So this post is a little bit delayed.  It has been sitting in my draft folder for almost three years.  It may be time to publish it…

My 2011 Nissan truck had a very cool really system for holding gear in the back of the truck: an extruded aluminum track along the side rails and two in the bottom of the bed.  They made sliding tie points for use on the rails that were great for some stuff, but I needed more to really strap a load down when hauling brush and debris to the dump.  I looked at buying more from Nissan, but they wanted >$200 for the set of 4.  No thank you!  I did what any engineer would do:  Designed my own and went into the machine shop and made a few prototypes out of aluminum scrap that was laying about.
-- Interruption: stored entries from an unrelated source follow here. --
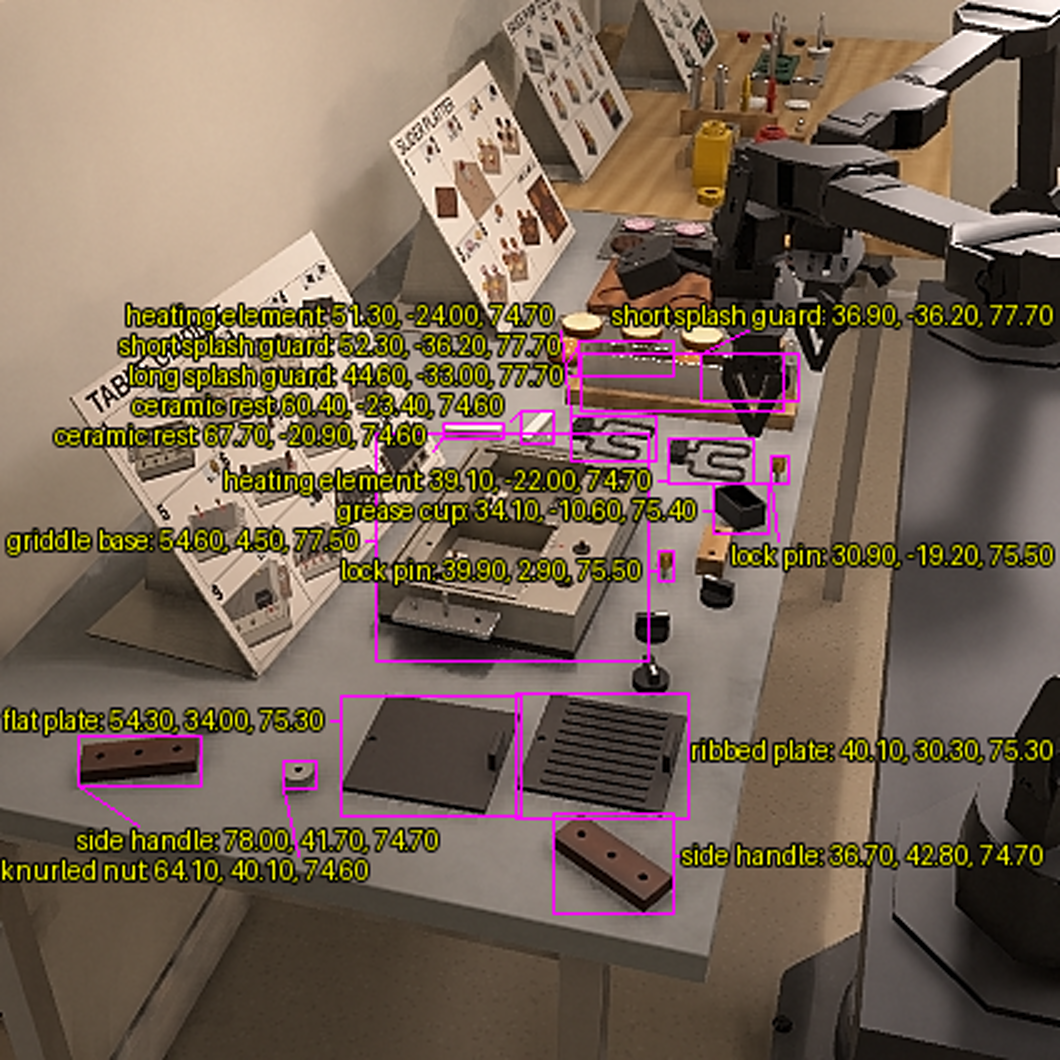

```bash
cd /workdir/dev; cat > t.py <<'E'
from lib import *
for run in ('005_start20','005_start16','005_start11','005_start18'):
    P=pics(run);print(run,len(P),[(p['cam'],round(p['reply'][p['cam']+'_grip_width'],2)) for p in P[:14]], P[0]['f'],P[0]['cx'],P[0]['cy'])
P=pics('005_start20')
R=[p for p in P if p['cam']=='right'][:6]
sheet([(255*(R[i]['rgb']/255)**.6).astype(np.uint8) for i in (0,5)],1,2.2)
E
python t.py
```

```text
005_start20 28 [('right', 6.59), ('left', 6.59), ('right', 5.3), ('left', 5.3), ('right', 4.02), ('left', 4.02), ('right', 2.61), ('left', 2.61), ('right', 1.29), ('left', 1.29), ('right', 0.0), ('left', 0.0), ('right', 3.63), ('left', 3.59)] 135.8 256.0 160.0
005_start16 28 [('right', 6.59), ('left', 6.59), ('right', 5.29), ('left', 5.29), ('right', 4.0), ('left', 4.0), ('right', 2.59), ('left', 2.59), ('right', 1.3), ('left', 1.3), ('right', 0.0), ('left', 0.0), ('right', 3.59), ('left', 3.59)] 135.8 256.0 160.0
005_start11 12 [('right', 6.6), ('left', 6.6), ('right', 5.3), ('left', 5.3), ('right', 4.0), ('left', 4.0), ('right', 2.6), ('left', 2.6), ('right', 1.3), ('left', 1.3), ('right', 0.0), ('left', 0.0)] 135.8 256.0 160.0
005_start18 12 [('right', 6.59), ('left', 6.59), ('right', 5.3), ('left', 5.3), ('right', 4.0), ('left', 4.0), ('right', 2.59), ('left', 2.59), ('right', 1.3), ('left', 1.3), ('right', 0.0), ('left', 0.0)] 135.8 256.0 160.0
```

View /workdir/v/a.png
I made one version with an offset bend for the side walls and the other with a 90 degree bend for use on the bed floor rails.  I might change the latter a little as I found that while a standard small ratchet strap or rope had no effect on it, if I used a large ratcheting load strap, I could bend it.

I also found that the rails were the exact same dimension as commercial uni-strut (standardized formed metal structural system used in electrical, plumbing and HVAC installations for structural support).  Parts are available at all the Big-Box home stores and I was able to pick up a bag of 10 threaded nut plates for ~$8.00 and 1/4″ hex-head bolts of various lengths for another $5.00.  The prototypes worked so well that I made more and with my hold down solution and the OEM tie points, I could haul anything I really wanted and make sure it was securely fastened:  Refrigerators, lumber, yard trimmings, fire wood, trash, you name it.

I added the side walls of a wooden shipping crate to my new truck bed system, bolted directly to the side rails using the uni-strut nut plates and then strapped over the whole load with 2″ straps.  I found the installation took me 15 minutes from start to finish and it made dump and material runs super simple.  It was even faster to remove and store in the garage so I didn’t drive around town like I worked for Sanford & Son.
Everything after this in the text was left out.